Шла дорогой той старушка,
Пожалела сироту…
Гимназист Сергей Эфрон был в этом ряду первым, если не определяющим, и его жизнь (юность, туберкулез, недавнее двойное самоубийство матери и младшего брата) делала его в глазах Цветаевой задачей: долгом, взывающим об исполнении.

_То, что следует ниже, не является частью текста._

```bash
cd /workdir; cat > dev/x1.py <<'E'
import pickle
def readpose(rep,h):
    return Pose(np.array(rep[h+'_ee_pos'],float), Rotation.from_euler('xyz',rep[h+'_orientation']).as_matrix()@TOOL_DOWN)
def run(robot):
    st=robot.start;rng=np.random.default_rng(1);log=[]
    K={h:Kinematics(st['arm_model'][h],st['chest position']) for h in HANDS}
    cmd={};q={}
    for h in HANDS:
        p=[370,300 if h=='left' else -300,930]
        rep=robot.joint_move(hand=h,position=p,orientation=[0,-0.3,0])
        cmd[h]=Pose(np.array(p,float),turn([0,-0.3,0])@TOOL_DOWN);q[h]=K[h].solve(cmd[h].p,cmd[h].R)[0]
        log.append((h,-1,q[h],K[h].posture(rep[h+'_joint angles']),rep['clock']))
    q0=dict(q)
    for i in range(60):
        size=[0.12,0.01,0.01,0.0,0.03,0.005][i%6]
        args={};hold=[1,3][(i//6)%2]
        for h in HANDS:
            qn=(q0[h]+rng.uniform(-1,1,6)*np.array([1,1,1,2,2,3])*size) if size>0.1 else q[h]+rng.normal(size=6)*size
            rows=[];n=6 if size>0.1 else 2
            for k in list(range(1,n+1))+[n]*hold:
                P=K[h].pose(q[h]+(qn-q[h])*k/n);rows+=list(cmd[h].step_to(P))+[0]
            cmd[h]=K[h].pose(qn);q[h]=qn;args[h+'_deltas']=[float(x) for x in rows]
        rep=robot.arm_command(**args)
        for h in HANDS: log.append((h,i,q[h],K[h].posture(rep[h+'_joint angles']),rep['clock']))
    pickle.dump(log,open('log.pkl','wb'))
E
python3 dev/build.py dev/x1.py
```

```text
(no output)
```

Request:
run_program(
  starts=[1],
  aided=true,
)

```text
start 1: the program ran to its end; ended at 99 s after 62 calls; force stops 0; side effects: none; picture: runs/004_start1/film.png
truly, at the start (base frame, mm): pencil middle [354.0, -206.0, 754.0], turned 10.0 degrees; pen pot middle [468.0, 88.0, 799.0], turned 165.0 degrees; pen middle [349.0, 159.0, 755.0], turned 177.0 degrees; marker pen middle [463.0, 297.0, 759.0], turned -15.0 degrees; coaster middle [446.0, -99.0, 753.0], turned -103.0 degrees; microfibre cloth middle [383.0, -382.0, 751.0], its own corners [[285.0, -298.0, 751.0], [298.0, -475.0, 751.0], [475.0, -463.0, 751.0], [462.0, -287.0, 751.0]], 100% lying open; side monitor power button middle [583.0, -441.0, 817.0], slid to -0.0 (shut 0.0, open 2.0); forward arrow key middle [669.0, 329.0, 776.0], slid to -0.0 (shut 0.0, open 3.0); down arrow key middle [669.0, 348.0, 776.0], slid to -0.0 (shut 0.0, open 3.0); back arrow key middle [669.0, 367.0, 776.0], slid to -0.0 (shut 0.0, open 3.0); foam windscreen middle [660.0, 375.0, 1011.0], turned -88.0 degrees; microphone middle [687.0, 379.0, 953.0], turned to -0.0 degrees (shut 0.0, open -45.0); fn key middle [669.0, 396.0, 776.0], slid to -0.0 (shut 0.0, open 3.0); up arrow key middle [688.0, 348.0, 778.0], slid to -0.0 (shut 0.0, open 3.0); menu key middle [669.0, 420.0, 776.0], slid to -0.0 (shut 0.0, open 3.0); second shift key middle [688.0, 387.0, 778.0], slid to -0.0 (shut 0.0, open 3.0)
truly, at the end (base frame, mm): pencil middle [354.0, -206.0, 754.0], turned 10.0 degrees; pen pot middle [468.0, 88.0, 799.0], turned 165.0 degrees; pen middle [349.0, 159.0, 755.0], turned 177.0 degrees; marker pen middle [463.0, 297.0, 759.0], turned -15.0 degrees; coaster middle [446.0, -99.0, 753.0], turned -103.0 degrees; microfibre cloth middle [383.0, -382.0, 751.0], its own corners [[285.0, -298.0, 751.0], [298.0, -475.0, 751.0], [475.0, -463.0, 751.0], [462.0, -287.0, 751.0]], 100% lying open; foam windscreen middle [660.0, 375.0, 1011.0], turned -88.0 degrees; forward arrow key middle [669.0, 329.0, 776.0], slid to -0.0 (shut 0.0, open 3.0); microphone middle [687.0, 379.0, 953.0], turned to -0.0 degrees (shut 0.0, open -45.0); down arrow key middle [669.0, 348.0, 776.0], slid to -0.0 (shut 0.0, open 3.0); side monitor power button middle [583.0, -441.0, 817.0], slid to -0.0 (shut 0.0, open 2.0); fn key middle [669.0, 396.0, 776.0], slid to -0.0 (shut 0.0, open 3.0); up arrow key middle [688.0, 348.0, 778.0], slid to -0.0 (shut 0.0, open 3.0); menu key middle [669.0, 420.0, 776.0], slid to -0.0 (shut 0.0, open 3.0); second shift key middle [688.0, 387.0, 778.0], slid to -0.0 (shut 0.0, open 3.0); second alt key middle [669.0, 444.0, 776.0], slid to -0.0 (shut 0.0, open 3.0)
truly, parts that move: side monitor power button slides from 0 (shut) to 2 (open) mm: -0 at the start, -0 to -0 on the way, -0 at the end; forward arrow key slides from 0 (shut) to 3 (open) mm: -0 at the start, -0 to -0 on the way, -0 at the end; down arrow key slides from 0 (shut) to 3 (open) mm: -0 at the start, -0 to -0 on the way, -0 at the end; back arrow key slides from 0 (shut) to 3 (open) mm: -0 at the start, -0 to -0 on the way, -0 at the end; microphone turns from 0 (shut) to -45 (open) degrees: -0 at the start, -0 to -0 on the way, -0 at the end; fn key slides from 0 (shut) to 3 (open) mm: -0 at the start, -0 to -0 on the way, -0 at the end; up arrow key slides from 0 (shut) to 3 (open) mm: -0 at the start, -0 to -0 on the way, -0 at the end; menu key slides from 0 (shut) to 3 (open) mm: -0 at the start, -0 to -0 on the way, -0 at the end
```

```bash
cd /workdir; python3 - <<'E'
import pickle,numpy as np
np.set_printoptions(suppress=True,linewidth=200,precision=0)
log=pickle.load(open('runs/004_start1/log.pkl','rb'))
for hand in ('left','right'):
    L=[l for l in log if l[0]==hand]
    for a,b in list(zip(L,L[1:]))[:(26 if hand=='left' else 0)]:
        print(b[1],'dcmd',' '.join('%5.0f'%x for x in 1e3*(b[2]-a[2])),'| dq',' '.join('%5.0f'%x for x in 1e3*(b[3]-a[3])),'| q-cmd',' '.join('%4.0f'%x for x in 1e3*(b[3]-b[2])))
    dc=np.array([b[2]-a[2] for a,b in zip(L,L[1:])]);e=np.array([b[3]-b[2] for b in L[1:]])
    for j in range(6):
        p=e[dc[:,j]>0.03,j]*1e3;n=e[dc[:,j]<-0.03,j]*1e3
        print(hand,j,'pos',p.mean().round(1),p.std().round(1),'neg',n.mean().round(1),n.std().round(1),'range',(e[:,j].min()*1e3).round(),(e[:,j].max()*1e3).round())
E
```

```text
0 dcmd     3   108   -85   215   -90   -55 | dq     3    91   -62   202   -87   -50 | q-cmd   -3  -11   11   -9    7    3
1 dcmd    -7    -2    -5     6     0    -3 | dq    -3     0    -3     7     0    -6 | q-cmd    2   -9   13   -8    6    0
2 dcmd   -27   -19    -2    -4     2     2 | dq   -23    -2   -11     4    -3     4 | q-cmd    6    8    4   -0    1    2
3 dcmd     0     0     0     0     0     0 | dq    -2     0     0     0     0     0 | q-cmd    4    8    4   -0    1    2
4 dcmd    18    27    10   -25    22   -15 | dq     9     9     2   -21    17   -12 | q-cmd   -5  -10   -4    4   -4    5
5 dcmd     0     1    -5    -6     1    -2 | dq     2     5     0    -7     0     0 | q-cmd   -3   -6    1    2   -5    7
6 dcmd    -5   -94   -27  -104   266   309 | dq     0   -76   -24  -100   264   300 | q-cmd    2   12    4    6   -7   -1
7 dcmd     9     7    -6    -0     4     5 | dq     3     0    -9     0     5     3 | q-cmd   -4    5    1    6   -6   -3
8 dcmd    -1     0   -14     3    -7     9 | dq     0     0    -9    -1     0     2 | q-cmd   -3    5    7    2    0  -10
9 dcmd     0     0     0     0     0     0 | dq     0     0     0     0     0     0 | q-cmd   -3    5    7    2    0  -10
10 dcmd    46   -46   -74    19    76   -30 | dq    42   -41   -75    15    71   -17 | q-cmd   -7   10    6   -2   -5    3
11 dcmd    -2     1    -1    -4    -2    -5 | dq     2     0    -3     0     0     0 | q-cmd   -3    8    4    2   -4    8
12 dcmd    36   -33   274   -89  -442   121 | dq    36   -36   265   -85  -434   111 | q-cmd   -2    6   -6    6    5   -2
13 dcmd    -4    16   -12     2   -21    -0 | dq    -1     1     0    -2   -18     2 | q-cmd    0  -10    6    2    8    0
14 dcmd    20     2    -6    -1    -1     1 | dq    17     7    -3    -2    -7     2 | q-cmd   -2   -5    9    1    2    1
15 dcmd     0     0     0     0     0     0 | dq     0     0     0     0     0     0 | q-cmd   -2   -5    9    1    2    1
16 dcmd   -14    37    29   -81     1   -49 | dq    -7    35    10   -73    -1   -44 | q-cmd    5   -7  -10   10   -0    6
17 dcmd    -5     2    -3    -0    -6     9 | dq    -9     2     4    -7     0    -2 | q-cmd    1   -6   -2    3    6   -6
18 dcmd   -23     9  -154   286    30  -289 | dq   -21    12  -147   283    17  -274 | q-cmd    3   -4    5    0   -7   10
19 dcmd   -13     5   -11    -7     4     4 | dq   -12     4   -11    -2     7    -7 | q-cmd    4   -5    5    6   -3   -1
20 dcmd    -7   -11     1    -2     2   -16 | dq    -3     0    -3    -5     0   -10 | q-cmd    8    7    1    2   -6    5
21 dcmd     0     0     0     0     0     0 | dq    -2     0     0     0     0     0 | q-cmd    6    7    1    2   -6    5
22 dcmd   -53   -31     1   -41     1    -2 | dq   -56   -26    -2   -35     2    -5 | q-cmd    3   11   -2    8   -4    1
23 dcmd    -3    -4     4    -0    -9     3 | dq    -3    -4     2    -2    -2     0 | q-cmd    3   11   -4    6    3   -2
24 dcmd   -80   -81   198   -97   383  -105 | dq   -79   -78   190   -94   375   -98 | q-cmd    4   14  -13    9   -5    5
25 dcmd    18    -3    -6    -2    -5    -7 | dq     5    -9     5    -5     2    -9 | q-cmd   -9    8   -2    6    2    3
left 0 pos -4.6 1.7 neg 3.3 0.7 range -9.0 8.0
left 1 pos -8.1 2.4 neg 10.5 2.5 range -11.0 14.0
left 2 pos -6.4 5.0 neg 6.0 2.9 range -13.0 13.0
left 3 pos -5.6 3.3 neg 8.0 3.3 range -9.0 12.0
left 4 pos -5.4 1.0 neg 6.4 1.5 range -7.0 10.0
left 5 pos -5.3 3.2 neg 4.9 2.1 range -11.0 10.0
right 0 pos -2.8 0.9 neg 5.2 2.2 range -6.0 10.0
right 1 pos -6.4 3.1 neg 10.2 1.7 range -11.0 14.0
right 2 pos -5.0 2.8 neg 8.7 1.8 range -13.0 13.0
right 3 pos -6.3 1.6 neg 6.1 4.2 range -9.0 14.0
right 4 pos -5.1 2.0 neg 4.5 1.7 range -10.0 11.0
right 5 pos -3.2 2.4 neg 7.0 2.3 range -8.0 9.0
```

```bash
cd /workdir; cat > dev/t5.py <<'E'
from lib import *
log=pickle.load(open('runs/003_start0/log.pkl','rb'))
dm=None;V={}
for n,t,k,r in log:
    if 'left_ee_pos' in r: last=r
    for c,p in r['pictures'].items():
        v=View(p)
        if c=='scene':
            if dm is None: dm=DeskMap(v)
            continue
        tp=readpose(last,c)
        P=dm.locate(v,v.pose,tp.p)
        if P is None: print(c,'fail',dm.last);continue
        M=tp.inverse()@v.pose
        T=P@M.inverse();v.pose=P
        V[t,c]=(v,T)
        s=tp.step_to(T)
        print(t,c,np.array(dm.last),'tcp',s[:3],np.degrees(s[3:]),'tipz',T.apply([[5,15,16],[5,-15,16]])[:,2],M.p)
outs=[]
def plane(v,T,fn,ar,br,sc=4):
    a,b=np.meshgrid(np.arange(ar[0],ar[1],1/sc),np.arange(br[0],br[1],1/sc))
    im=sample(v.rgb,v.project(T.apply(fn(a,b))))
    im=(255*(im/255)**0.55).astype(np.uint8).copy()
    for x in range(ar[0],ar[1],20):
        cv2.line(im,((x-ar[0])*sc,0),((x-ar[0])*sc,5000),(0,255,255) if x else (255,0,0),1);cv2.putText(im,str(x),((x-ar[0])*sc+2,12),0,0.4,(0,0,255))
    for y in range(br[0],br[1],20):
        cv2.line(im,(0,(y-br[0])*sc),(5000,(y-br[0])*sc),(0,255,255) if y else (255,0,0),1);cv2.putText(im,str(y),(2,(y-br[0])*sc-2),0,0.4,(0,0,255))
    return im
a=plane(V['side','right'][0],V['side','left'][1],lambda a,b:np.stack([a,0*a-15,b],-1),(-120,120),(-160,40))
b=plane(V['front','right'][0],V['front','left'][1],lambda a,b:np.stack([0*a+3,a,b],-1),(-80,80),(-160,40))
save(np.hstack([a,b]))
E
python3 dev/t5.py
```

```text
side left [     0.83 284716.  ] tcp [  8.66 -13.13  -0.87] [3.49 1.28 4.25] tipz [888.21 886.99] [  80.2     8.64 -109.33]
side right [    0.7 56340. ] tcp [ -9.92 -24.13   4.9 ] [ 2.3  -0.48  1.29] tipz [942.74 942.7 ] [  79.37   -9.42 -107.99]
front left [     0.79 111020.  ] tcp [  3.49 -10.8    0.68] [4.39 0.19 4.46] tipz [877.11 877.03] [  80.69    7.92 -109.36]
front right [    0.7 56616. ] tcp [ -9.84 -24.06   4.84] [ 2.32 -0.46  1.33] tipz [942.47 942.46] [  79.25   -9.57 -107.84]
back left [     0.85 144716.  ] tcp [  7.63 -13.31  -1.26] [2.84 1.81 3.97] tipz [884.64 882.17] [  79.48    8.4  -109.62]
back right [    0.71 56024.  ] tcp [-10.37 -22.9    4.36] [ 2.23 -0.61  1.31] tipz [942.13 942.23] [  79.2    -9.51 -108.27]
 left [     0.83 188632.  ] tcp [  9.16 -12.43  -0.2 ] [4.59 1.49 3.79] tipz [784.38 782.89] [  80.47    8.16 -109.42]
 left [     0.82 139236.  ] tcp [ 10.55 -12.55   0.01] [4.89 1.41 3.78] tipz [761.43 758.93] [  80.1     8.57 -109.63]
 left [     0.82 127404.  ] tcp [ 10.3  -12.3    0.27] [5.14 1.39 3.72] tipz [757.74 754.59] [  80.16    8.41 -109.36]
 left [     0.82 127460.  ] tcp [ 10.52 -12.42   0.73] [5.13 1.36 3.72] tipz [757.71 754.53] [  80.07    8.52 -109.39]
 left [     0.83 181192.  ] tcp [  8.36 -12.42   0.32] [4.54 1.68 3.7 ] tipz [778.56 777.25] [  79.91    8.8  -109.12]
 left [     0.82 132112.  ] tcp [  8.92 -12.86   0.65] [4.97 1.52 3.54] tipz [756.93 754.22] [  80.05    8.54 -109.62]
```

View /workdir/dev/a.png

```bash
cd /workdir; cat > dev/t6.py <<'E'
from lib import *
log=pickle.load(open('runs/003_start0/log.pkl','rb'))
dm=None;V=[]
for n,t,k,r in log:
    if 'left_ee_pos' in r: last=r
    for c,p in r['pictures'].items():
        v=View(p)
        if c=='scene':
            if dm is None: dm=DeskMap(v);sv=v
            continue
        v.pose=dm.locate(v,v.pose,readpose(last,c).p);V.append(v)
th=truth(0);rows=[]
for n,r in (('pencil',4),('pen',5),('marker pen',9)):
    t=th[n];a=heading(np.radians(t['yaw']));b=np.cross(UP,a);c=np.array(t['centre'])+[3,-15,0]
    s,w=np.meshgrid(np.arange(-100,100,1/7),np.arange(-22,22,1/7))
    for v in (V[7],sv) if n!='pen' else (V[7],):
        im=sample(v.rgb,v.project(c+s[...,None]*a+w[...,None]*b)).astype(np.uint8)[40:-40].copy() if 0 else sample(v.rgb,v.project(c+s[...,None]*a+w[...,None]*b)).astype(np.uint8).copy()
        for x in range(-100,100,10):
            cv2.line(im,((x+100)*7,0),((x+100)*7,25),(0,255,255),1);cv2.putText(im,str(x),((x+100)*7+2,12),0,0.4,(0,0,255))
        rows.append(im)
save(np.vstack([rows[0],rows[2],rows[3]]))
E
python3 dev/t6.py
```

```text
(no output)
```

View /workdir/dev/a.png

Но в 1912-м двоящаяся тема предназначенности-обреченности, связанная в цветаевском наследии с именем Эфрона, предъявлена только лицевой, радужной стороной. Их триумфальная молодая совместность открывает для Цветаевой новый смысловой регистр («я еще думала, что глупо быть счастливой, даже неприлично! Глупо и неприлично т(ак) думать — вот мое сегодня», — пишет она Волошину). Наступает время торжества: превосходных степеней, преувеличенного («то есть — во весь рост», как напишет она в «Поэме Конца») любования собой и окружающими. В эту пору, собственно, ее стихи становятся узнаваемо-цветаевскими, а ее голос обретает окончательную свободу — гуттаперчевую[200] послушность умного инструмента.
* * *
Перемена к счастью значила для Цветаевой многое; в том числе и то, что ее юношеское, дословесное «право имею» получило право на речь и стало называться «так жаждать жить!». Жизнь и тексты наводняются «земными приметами» (так должна была называться ее задуманная в 1920-х книга дневниковой прозы). Из сундуков достаются старинные, материнские и бабушкины, платья, которые — десятилетия спустя — всплывут на поверхность прощальным подарком в «Повести о Сонечке»[201]; выбирается и заказывается граммофон, обставляется собственное жилье с «подводным» синим фонарем и выходом на крышу. Эта сугубо частная жизнь, намеренно ведущаяся в стороне от (не-ведущейся) литературной, призвана быть прекрасной: конгениальной[202] стихам, которые в свою очередь призваны свидетельствовать о жизни: «…записывайте точнее! Нет ничего неважного! Говорите о своей комнате: высока она или низка, и сколько в ней окон, и какие на них занавески, и есть ли ковер, и какие на нем цветы…»[203]Здесь, как и прежде, в полудневниковом «Вечернем альбоме», налицо то, что не дает говорить о Цветаевой вне контуров ее биографии — настойчивая воля, заставляющая нас искать черты авторского присутствия поверх (или поперек) текстов. То, что она, по-видимому, с самого начала имела в виду, — что-то вроде реалити-шоу в естественных декорациях — начало обретать реальный (насыщенный живой жизнью) объем. С годами действие стало напоминать ведущийся в прямом эфире, «при свете совести»[204], судебный процесс, где автор поочередно присутствует то на скамье подсудимых, то на месте общественного обвинителя. Но начальные, счастливые цветаевские годы дали ей краткую возможность сосредоточиться на внешнем, выбирая из всех возможностей — сразу все.